Late Afternoon Thoughts

Hi everyone,

Today’s post will be a little different. There’s something that’s been on my mind lately that I’m hoping some of you out there will be able to help with.

I’ve been struggling this summer a bit. I haven’t gotten back to my volunteering or shadowing, let alone studying the way I wanted to. I feel like I’ve been stuck in this “shame spiral” my neuro professor talked to me about. I can’t bring myself to call anyone to set anything up because I’m afraid to leave my twins home, even if the person watching them is someone I trust (husband, mum, aunt, etc). Studying is difficult because they always need something (like any normal baby) and they like to take turns. By the time they sleep, it’s time for me to sleep so I can get up and take care of them.

I have two semesters left before I graduate, so the classes I’ll be taking are difficult and aren’t offered online. I also need to find a job during the weekends to help support my family. I’m worried that I won’t be able to keep up with everything… Then those thoughts turn to medical school and residency. I know I wouldn’t want to do anything else, so I’ll keep pursuing my dream to be a doctor, but maybe surgery isn’t the way to go. Maybe a specialty that isn’t as demanding would work better for my family. But what if I fall in love with surgery? Would I be able to balance it? I know it’s far enough away and that I shouldn’t worry, especially since I haven’t even gotten into med school, but I guess this is the kinda thing you worry about when you’re a parent or maybe just when you’re me.

To all working parents out there, how do you do it? How do you find balance? If you are a doctor, did you consider what field to go into if you had/have children? I could use some advice.

Thanks in advance and sorry for the rant.

Andrea.

Pre-med

Spring Semester

Hi everyone!

Sorry I’ve been MIA for such a long time. I had to deal with the end of the semester, planning the classes for this semester, and dealing with the high probability of something happening to my sons before they’re born.
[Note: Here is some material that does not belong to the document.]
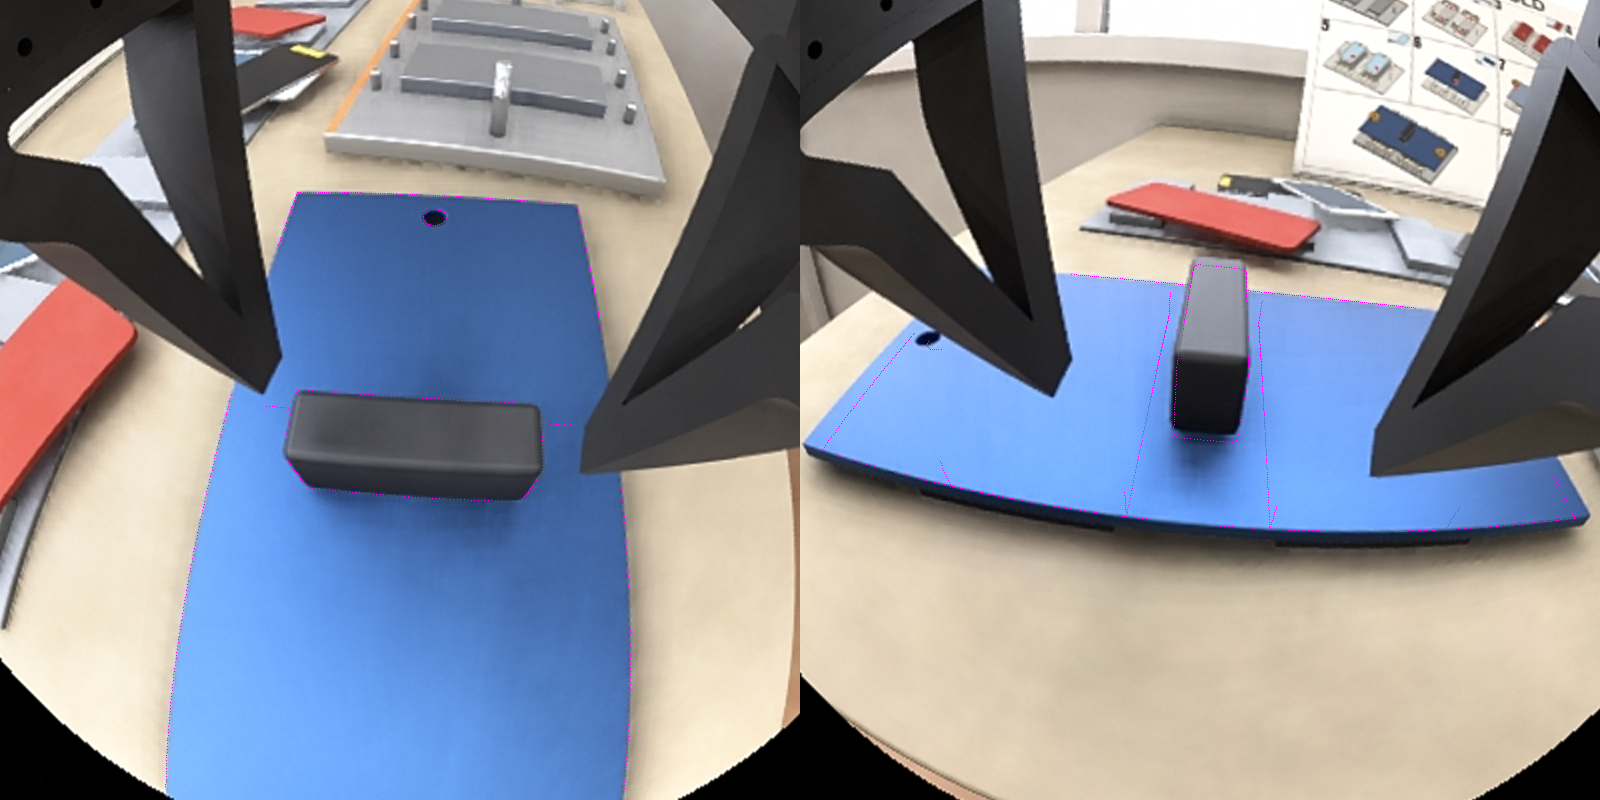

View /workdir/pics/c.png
I guess I should start with how last semester went. Besides being extremely exhausted and not been able to volunteer (I quit the shelter due to my pregnancy, I haven’t had another hospice patient, and I’m still waiting for another little to mentor), classes went great. I ended up with an B+ on my Stats class and an A in the rest of my classes. I was so thankful to be able to finish the semester; I was worried I was going to have to take Incompletes if my sons had to be delivered at 24 weeks (two weeks before the end of the semester). It might not seem like a big deal, but to me it was a huge accomplishment to finish and to do well.

Spring semester started today. I’m taking all online classes since I’m not allowed to leave the hospital. Although I understand why I’m not allowed to leave, it’s really annoying. I’m stuck taking lower level classes and re-taking a class I didn’t do well on during my first year in college. I can’t move forward with my pre-med classes since the ones I need aren’t being offered online. Even if they were, I’m not sure I would want to take them; I do better when I’m learning from a professor than from a book. I am, however, taking an individualized instruction class with my Neuroscience professor from last semester. I’ve picked a topic and I’ll be researching it and writing a paper on it. If I can gather enough info on the topic I’m hoping to be able to conduct a research project on it. I’m really excited about it, so I hope I do well.

I’ve been currently staying at the hospital since December 26th. Everything has gone well so far, but it is not easy being stuck in a hospital when you feel perfectly fine. The staff is fantastic; all the nurses and CNAs are very nice and attentive and the doctors (I’ve lost count of how many different ones I’ve seen) are very reassuring when it comes to the results of the NSTs (fetal non-stress test) I get twice a day. It’s really interesting to see how the whole healthcare team comes together. You can tell the difference between first year residents from the fourth year residents, and you can definitely tell the difference between the residents and the experienced physicians. The perinatologists and the laborists are very matter-of-fact and more relaxed; they go through their routine questions and throw in some jokes while they talk to you. The fourth year residents are very nice, knowledgeable, and I feel more comfortable with them. I think it’s because they are exactly where I wish to be in the future. The first year residents are also very nice, but they always seem nervous, especially when they ask me if I have questions. I haven’t asked them any so far, but I’m worried that they might pass out if I do.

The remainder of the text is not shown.